The successful group ski trip

Getting there
The journey there. The first hurdle. And one many have fallen (out) at. The nagging consciousness of simultaneously burning annual leave time whilst not doing something enjoyable is the kindling to a potentially devastating breakdown in group relations. Communication and cooperation are more important here than any other point of the trip. If driving to an airport, get the parking pre-booked so that can be settled before other expenses are incurred (and take a picture of where you’ve parked!). For those opting to drive, ‘Surviving the car journey’ is essential reading. Alternatively, taking a coach or the train relieves the burden of driving from one unlucky soul as well as sparing the environment a little extra carbon. Whichever form of transport you take, a Bluetooth speaker is invaluable; if not for the journey then for adding tempo to the unpacking session.

Kitty
Ingredients for Bolognese, and a crate of balcony beers, don’t pay for themselves and as they are to be distributed throughout the group equally it makes sense they come out of a kitty. Whilst this needn’t go as far as state appropriation of property and drastic land reform, a pool of money that can be used to pay for necessities the whole group benefits from and prevents those ‘could you send me that £1.32 for the coco pops?’ messages. A Bluetooth speaker is another public good that could be paid for through the kitty if someone doesn’t bring their own.

Book in advance
Like any other holiday destination, ski resorts and chalets often offer good deals on advance booking so if you can get your friends to commit to a week (easier said than done), there’s a every chance there will be money to be saved. Additionally, the majority of resorts allow you to purchase your ski pass beforehand which can both save money and prevent the wait for everyone to go through the process individually. Make a note to bring a Bluetooth speaker whilst sorting your passes so you don’t forget!

Help the newbies
If it’s a holiday where skiing happens to be the activity of choice, as opposed to a ‘first lift up, hot chocolate breaks are for the weak’ type of  trip, there’s a good chance there will be beginners and less experienced skiers amongst the group. Recommending ski schools as well as offering some advice on what to pack (Bluetooth speaker) can be particularly useful and providing old or spare gear saves the hassle and cost of renting.

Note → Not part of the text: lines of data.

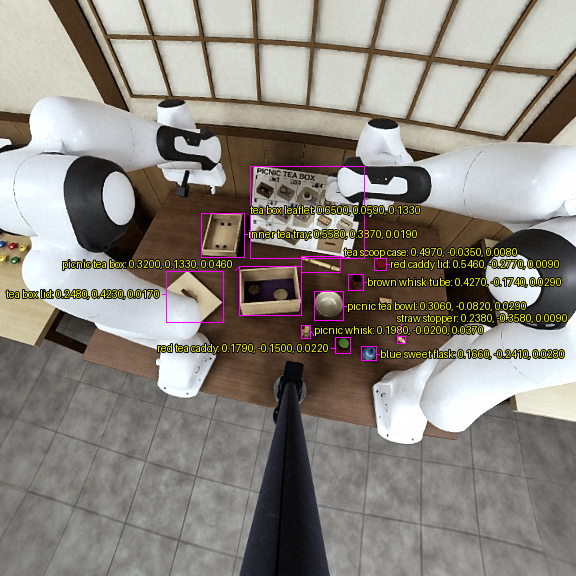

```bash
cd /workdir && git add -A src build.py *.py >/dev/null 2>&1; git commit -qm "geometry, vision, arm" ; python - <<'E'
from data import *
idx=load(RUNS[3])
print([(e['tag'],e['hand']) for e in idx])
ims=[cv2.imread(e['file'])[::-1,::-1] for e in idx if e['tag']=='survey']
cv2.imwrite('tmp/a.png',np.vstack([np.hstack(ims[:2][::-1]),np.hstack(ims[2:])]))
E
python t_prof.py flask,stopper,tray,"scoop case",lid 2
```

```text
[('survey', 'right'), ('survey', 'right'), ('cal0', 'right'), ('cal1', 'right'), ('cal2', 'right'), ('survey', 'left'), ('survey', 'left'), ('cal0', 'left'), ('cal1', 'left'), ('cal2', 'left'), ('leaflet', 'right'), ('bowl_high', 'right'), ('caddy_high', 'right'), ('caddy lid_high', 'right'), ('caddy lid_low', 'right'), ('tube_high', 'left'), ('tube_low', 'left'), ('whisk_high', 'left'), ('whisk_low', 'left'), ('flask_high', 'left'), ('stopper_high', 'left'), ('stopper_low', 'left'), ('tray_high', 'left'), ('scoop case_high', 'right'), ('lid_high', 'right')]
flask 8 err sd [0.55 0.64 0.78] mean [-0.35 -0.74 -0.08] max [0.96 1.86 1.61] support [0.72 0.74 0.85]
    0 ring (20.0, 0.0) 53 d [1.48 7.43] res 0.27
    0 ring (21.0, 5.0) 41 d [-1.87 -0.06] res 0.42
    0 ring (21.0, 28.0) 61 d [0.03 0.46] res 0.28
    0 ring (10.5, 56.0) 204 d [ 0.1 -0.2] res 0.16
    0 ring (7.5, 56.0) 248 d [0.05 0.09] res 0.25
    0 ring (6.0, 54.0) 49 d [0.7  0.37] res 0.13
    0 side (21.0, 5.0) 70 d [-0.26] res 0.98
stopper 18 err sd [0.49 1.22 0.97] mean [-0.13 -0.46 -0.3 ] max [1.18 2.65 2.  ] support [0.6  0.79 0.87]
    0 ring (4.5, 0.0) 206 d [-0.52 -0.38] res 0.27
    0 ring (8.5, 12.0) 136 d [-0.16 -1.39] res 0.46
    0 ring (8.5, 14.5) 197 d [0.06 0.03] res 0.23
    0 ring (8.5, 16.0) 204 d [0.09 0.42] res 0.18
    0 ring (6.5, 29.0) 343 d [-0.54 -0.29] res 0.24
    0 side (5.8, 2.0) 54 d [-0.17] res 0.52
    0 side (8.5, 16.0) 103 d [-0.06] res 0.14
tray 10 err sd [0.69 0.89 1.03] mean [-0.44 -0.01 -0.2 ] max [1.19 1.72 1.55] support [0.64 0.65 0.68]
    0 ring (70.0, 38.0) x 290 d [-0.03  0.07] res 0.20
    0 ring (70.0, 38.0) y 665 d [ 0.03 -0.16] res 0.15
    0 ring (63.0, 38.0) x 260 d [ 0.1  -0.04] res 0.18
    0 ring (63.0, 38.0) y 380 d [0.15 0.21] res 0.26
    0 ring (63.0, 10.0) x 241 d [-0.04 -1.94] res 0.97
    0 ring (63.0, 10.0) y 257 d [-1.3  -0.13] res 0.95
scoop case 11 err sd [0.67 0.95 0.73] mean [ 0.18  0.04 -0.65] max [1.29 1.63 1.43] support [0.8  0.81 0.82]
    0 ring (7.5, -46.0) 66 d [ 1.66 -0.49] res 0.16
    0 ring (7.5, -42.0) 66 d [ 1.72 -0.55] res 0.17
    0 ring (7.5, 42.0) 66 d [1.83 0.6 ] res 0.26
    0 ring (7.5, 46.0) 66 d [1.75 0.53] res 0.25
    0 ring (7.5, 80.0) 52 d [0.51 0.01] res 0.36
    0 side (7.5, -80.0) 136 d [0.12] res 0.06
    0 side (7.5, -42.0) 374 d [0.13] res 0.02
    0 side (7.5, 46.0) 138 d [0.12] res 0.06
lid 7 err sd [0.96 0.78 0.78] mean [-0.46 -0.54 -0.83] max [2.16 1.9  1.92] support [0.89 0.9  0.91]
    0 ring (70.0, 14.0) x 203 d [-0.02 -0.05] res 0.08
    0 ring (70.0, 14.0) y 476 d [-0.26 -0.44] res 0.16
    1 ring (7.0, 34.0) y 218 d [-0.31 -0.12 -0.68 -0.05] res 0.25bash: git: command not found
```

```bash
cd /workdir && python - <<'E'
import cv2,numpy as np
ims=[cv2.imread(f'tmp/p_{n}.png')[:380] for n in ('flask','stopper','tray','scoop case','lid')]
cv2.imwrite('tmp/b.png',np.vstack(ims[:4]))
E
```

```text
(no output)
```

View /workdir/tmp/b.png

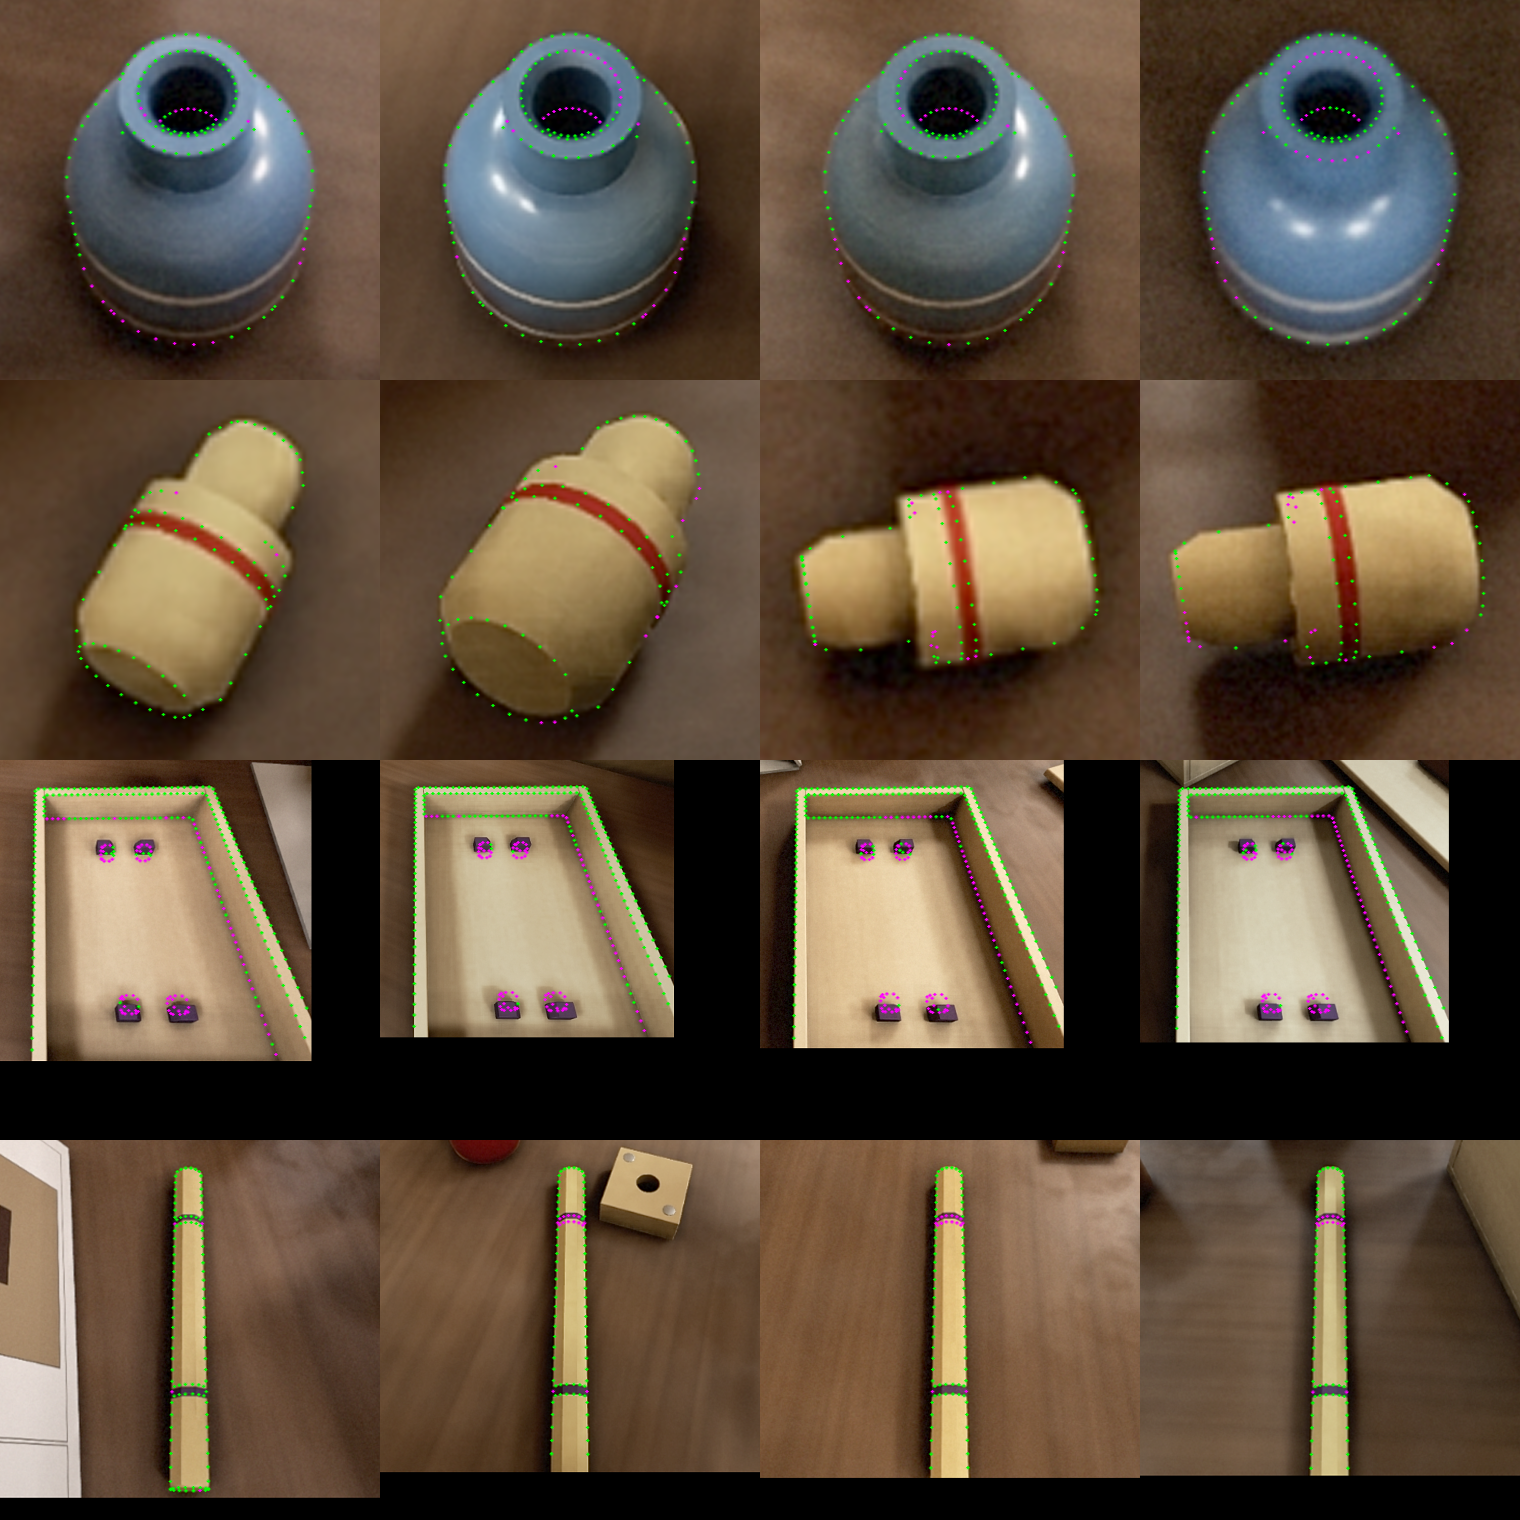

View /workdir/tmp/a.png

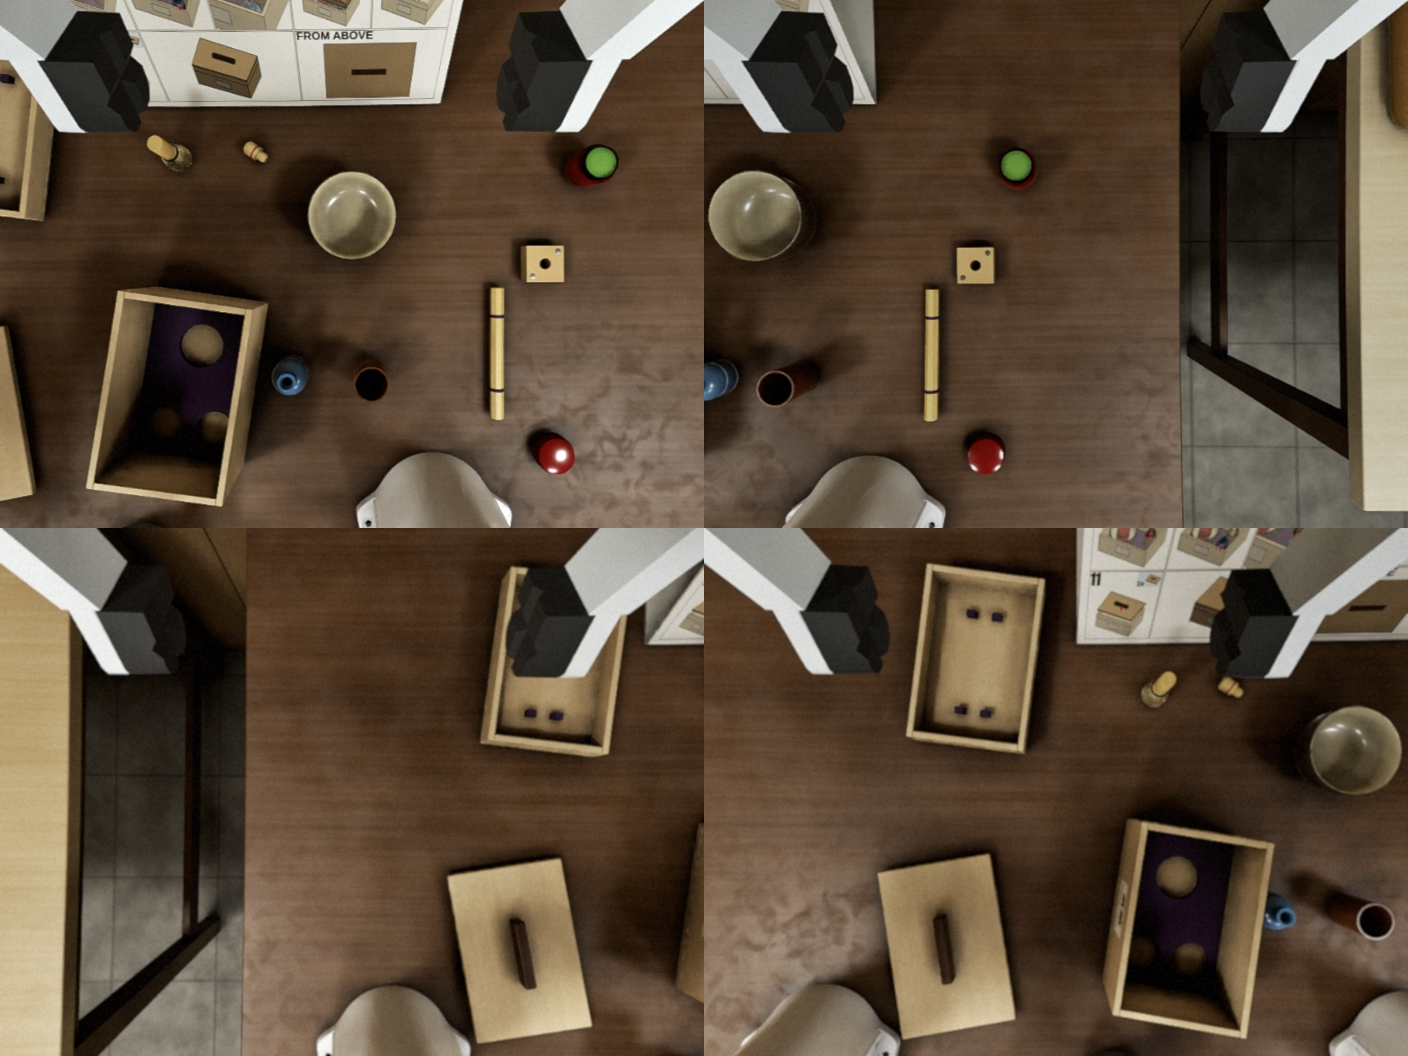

You don’t have to do everything together
Inevitably there will be a disparity between how people want to spend their time; be that based on ability or simply personal preference. Resorts will only have so many pistes that can cater to both the ‘first timer’ and the ‘I’ve been to my parent’s chalet in Verbier since I could walk’ members of the group. Going off in smaller groups and agreeing to meet later satisfies everyone’s interests. Something you can do together is make a playlist of songs everyone enjoys to play through the Bluetooth speaker.

Board games
Uno. Articulate. Monopoly. The family classics hold their own amongst today’s highly technologised entertainment. And there’s something about the interior of a ski chalet that lends itself to board games. Light a fire, have a hot chocolate and give your optic nerve a break with some more traditional, screen-free fun. Complete the homely ambiance with a few tunes from the Bluetooth speaker you remembered to bring.

Cooking
Cooking is another area that can benefit from a more pragmatic approach at the cost of the utopian ‘everyone helps with everything’ approach to the trip. Like with skiing ability, there will be the ‘I’ve burnt my ready meal’-ers and the ‘I thought I’d just whip up some pan-seared salmon fillets for brunch’-ers of the group. I’ve found it’s best when a couple of people take responsibility for cooking and the others pitch in with cleaning up rather than everyone tries to do a little bit of making dinner. If only there was a phrase about too many people working in the kitchen at the same time compromising the quality of their cumulative efforts. Superstition by Stevie Wonder is a great song to cook to if you were at a loss with what to do with the Bluetooth speaker…

*Most important tip*
Be friends with someone who owns a chalet
I’ve been over the numbers and it turns out that when you can stay at a friend’s house for free you end up spending significantly less on your ski trip. Whilst the costs may be incurred emotionally through regular reminders of their superior slalom technique, the financial toll is significantly reduced. Just make sure it comes with a Bluetooth speaker.